In Algeria, Baladna will set up a giant farm over an area of ​​100,000 hectares, to produce 200,000 tonnes of powdered milk per year, according to the Doha News site, which cites a source close to the matter. No deadline has been given for the completion of the project.

During his interview with two Algerian media on Saturday evening, President Abdelmadjid Tebboune announced the upcoming launch in Adrar of an Algerian-Qatari project aimed at installing a mega dairy farm in the south of the country. This ambitious program aims to achieve Algeria’s self-sufficiency in milk.

Imports of milk powder

According to Khaled Soualmia, director general of the National Interprofessional Office for Milk and Dairy Products (ONIL), imports of milk powder are significant.

In 2022, he confided to Echourouk: “175,000 tonnes of milk powder are distributed annually to produce subsidized milk”. He added that the bill for its imports is “estimated at around 600 million dollars”.

He also believed: “reducing the importation of milk powder requires the development of the milk sector”.

In mid-March, the Minister of Agriculture and Rural Development, Youssef Cherfa, indicated that “the agricultural services ensure that a study of all available agricultural areas is carried out to best respond to the demand for the Qatari part, particularly about the vast areas intended for projects of a strategic nature.”

On this occasion, he recalled that “the Qatari company had previously expressed its desire to invest in the agricultural sector, particularly in the milk sector and the breeding of dairy cows, and that as a result, an agreement was reached between the Algerian and Qatari parties to implement investment projects for the benefit of the company “Baladna” in Algeria in the field of dairy production. The project targets an annual production of 336 million liters of milk.

Qatar, alfalfa imports

The installation of a mega dairy farm in Qatar follows the conflict between it and its Gulf neighbors in 2017. The small gas emirate had to face an economic blockade.
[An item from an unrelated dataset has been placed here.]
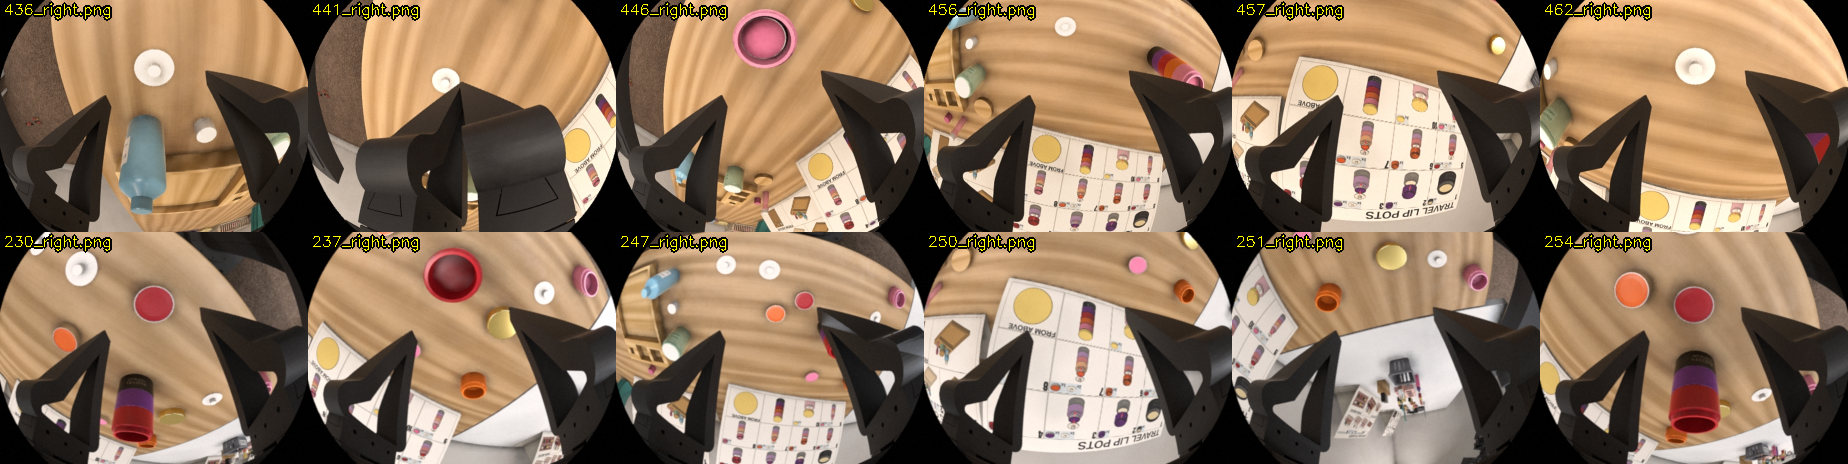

In the days that followed, this country sent emissaries, notably to Turkey, to import food products by plane. Qatar then decided to create a mega-dairy farm from scratch to ensure local milk supplies. This is by calling on foreign experts (American, Dutch, and English). The first batches of cows were then imported by plane from the United States.

Today on an area of ​​several hundred hectares, the Baladna dairy has stables with a capacity of 20,000 dairy cows and a dairy allowing the bottling of milk and its distribution throughout the country.

As the country is arid, fodder is imported from Sudan where Qatar today has tens of thousands of hectares. The square bales of alfalfa are loaded into metal containers and then sent by boat to ports in Qatar. As for corn and soya, it is imported from the United States and Latin American countries.

The Baladna dairy is linked to the Hassad Food Fund founded in 2008. It has a capital of one billion dollars.

In 2022, a study by a Lebanese university recalled the strategy of this Qatari fund: “It thus buys thousands of hectares of arable land in various regions of the world such as Turkey, Ukraine, Brazil, or even Kenya. It is mainly present in Sudan where it has more than 101,171 hectares of land to cultivate and in Australia where it produces more than 15,000 tonnes of grain.”

A strategy also used by Saudi Arabia. In 2019, geographer Alain Cariou noted: “To feed its dairy cows and poultry, the Almaraï company owns 12,300 hectares in Argentina for corn and soybeans and 5,600 in Arizona and California for alfalfa hay.”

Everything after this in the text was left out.